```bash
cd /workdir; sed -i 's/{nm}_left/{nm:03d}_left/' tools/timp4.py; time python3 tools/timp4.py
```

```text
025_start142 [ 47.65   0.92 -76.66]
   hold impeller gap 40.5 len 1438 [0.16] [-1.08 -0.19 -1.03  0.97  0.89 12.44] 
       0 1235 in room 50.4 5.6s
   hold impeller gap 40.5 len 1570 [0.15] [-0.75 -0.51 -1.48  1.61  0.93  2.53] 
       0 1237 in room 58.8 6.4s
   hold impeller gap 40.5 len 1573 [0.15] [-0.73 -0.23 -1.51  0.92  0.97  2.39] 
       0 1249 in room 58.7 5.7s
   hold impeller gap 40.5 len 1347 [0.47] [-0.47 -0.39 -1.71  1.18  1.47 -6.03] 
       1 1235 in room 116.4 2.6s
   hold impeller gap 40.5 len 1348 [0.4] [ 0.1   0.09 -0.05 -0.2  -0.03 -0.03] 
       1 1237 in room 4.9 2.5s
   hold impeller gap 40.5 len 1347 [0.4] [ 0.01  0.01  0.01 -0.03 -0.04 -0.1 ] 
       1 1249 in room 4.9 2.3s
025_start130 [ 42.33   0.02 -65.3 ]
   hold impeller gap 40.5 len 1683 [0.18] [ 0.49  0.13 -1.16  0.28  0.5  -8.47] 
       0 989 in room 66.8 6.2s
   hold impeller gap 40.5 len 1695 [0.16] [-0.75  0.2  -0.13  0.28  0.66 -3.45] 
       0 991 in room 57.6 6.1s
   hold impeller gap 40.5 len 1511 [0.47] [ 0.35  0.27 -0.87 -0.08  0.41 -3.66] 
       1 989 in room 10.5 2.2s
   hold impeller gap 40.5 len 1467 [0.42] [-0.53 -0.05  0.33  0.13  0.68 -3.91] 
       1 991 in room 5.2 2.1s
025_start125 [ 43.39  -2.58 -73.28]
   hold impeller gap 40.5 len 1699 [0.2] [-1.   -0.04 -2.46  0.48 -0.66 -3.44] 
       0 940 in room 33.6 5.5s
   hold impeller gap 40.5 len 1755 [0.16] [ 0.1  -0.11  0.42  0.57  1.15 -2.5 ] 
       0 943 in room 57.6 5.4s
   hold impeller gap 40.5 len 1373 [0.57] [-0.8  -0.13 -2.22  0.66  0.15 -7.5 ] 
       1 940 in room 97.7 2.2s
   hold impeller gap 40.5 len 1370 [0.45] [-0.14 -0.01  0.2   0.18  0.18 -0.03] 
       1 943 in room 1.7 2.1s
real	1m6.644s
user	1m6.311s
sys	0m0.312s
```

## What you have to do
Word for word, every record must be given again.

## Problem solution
```bash
cd /workdir; sed -i 's/{nm}_left/{nm:03d}_left/' tools/timp4.py; time python3 tools/timp4.py
```

```text
025_start142 [ 47.65   0.92 -76.66]
   hold impeller gap 40.5 len 1438 [0.16] [-1.08 -0.19 -1.03  0.97  0.89 12.44] 
       0 1235 in room 50.4 5.6s
   hold impeller gap 40.5 len 1570 [0.15] [-0.75 -0.51 -1.48  1.61  0.93  2.53] 
       0 1237 in room 58.8 6.4s
   hold impeller gap 40.5 len 1573 [0.15] [-0.73 -0.23 -1.51  0.92  0.97  2.39] 
       0 1249 in room 58.7 5.7s
   hold impeller gap 40.5 len 1347 [0.47] [-0.47 -0.39 -1.71  1.18  1.47 -6.03] 
       1 1235 in room 116.4 2.6s
   hold impeller gap 40.5 len 1348 [0.4] [ 0.1   0.09 -0.05 -0.2  -0.03 -0.03] 
       1 1237 in room 4.9 2.5s
   hold impeller gap 40.5 len 1347 [0.4] [ 0.01  0.01  0.01 -0.03 -0.04 -0.1 ] 
       1 1249 in room 4.9 2.3s
025_start130 [ 42.33   0.02 -65.3 ]
   hold impeller gap 40.5 len 1683 [0.18] [ 0.49  0.13 -1.16  0.28  0.5  -8.47] 
       0 989 in room 66.8 6.2s
   hold impeller gap 40.5 len 1695 [0.16] [-0.75  0.2  -0.13  0.28  0.66 -3.45] 
       0 991 in room 57.6 6.1s
   hold impeller gap 40.5 len 1511 [0.47] [ 0.35  0.27 -0.87 -0.08  0.41 -3.66] 
       1 989 in room 10.5 2.2s
   hold impeller gap 40.5 len 1467 [0.42] [-0.53 -0.05  0.33  0.13  0.68 -3.91] 
       1 991 in room 5.2 2.1s
025_start125 [ 43.39  -2.58 -73.28]
   hold impeller gap 40.5 len 1699 [0.2] [-1.   -0.04 -2.46  0.48 -0.66 -3.44] 
       0 940 in room 33.6 5.5s
   hold impeller gap 40.5 len 1755 [0.16] [ 0.1  -0.11  0.42  0.57  1.15 -2.5 ] 
       0 943 in room 57.6 5.4s
   hold impeller gap 40.5 len 1373 [0.57] [-0.8  -0.13 -2.22  0.66  0.15 -7.5 ] 
       1 940 in room 97.7 2.2s
   hold impeller gap 40.5 len 1370 [0.45] [-0.14 -0.01  0.2   0.18  0.18 -0.03] 
       1 943 in room 1.7 2.1s
real	1m6.644s
user	1m6.311s
sys	0m0.312s
```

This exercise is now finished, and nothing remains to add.